The other rescinded red card McKeever refers to came during a league match in Portlaoise last March. He was incensed by an old jibe used to rise many an Ulster GAA man. McKeever was called a ‘British bastard’.

An Armagh official screamed racism via an official release but when Croke Park intervened all parties involved eventually agreed to get along.

“It’s something I don’t want to comment on. I think it was very badly handled. There was a lot of stuff in the press and nobody knew what happened. I’d rather keep quiet about it and not be dragging any individual into it.

“As far as I’m concerned what happens on the field with me stays on it.

“I never came crying out of what happened and what was said. It was just something I’m used to this past seven, eight, 10 years from this same individual so there’s no point coming crying about it now.”

But the incident sparked something else worth examining. McKeever as captain gets annoyed by not being able to communicate with referees in heat of battle.

“Some referees you can crack a joke with them on the field and ask them what that free kick was for. But I think the majority of them are non-negotiable. They feel if a player’s talking to them they’re speaking down on them but you are only asking them what the free kick is for, but they have the authority to treat you like a schoolboy in the playground.
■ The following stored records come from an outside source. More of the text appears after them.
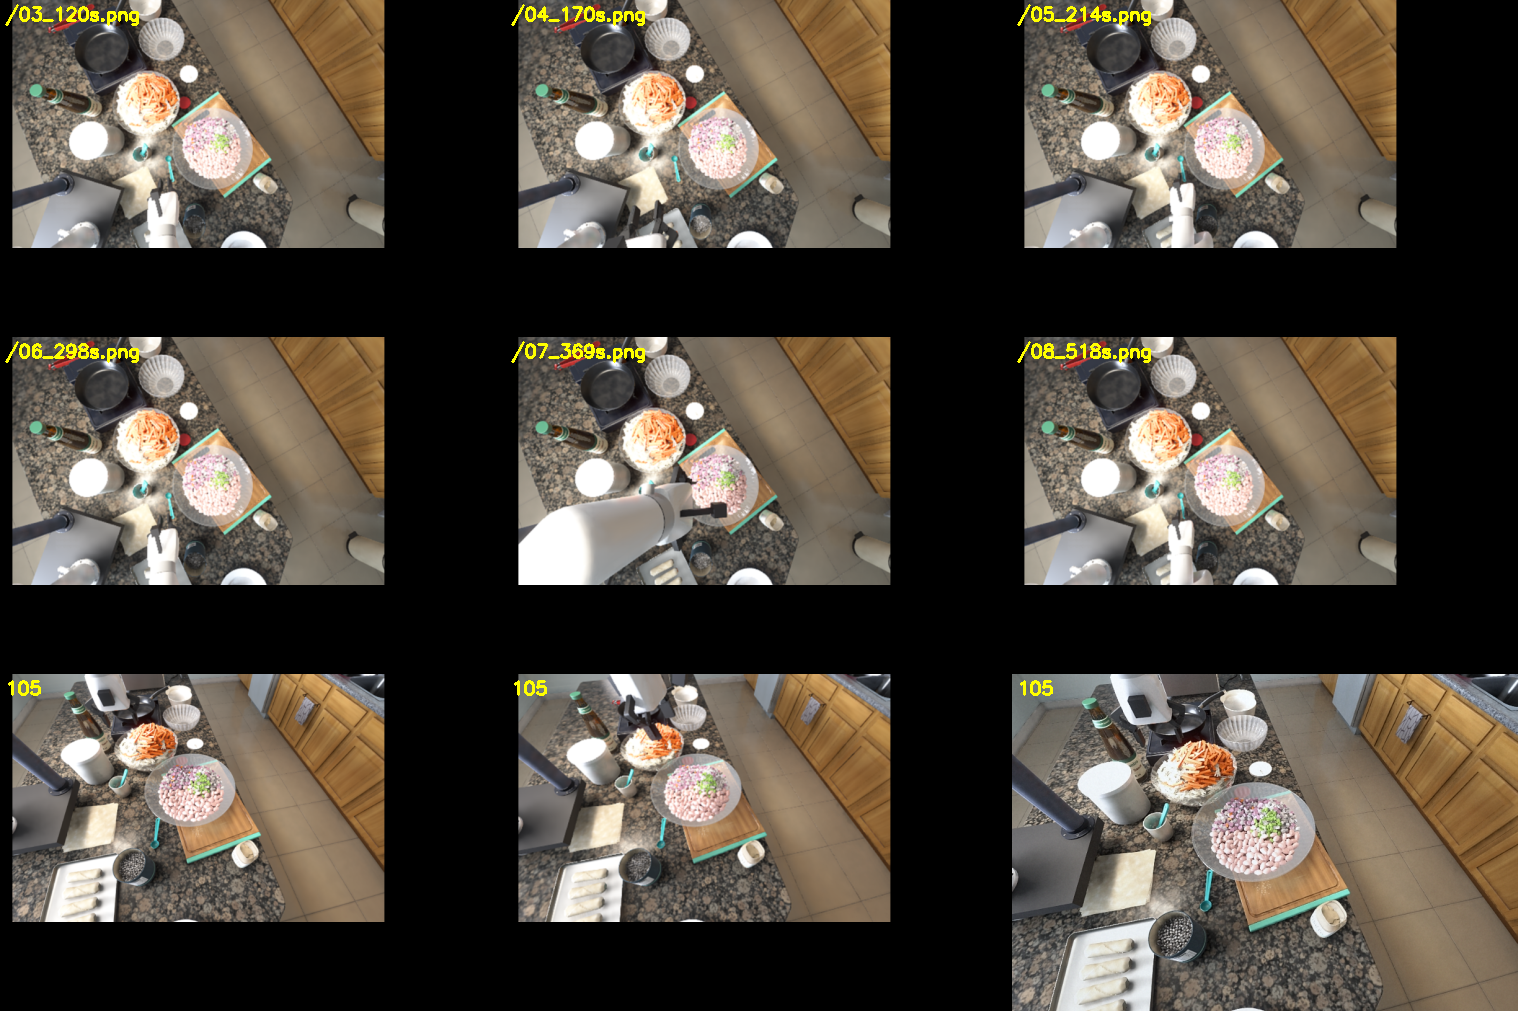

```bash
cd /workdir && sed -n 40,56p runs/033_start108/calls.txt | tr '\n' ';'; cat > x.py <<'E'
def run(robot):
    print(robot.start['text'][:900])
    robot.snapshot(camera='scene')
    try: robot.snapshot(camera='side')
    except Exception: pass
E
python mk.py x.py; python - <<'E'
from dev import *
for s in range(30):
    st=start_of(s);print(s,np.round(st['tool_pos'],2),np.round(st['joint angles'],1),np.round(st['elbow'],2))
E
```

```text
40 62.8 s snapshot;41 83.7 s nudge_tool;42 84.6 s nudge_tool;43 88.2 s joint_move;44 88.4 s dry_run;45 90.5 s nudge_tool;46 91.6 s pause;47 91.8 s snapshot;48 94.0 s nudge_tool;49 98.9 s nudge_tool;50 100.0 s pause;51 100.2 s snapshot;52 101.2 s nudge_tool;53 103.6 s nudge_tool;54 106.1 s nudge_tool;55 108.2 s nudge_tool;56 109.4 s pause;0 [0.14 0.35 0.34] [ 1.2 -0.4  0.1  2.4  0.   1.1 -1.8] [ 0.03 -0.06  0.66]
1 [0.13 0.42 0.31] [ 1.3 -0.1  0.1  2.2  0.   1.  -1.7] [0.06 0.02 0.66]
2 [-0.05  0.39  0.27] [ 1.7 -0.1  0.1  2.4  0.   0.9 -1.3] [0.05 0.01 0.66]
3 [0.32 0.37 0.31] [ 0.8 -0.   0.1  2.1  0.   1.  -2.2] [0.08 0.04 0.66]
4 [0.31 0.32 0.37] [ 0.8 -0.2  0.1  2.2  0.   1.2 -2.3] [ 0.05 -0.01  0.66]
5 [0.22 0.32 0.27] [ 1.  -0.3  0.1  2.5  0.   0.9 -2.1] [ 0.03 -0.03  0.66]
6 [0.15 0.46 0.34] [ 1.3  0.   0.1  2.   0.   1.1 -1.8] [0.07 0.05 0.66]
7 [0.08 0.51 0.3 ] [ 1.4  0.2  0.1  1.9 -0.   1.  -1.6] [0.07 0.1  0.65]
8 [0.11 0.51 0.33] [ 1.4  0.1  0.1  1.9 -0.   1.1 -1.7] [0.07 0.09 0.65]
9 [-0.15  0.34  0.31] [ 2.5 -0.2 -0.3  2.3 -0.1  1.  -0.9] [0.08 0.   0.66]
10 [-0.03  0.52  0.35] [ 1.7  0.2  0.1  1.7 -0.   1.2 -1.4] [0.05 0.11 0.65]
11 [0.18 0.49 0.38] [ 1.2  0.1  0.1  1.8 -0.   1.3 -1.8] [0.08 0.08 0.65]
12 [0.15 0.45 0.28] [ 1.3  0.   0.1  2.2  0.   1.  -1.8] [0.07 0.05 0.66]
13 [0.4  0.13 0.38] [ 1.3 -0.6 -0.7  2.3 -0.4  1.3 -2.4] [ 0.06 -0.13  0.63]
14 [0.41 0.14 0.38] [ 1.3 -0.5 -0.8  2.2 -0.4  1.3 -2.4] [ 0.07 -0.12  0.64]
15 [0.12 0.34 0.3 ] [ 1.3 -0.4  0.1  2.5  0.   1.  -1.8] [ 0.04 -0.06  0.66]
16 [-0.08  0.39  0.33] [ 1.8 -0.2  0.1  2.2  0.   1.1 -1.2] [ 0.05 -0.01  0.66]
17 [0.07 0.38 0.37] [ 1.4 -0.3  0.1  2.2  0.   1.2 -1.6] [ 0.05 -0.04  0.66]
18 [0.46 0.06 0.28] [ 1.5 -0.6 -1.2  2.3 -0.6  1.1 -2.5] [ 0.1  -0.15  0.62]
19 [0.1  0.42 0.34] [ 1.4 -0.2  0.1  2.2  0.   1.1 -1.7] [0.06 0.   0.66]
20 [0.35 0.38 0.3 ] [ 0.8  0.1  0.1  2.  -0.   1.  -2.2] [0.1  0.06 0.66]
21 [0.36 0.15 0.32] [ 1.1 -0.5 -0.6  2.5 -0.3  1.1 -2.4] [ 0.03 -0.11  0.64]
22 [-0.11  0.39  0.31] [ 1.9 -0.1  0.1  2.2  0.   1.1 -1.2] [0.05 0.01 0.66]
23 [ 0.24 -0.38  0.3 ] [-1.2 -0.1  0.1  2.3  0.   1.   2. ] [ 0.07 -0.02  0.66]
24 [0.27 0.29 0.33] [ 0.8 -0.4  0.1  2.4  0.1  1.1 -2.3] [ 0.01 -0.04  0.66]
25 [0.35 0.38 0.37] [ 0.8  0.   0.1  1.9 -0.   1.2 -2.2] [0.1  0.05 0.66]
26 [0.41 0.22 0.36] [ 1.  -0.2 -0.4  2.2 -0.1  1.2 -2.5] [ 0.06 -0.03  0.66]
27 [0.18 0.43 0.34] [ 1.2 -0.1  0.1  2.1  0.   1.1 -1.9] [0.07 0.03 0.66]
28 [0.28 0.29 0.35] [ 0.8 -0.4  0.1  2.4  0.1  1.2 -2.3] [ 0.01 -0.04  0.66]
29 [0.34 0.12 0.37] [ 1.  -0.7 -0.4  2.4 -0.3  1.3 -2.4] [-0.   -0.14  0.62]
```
“Yeah, all you ask for is a bit of common sense.

“There’s a lot more communication (in International Rules). If you ask a referee what was the free given for, he’ll tell you instead of telling you to ‘shut up and get on with the game’, which is disrespectful to the players when the player hasn’t got the right to even do that to a referee. Why should a referee have the right so say that to a player?”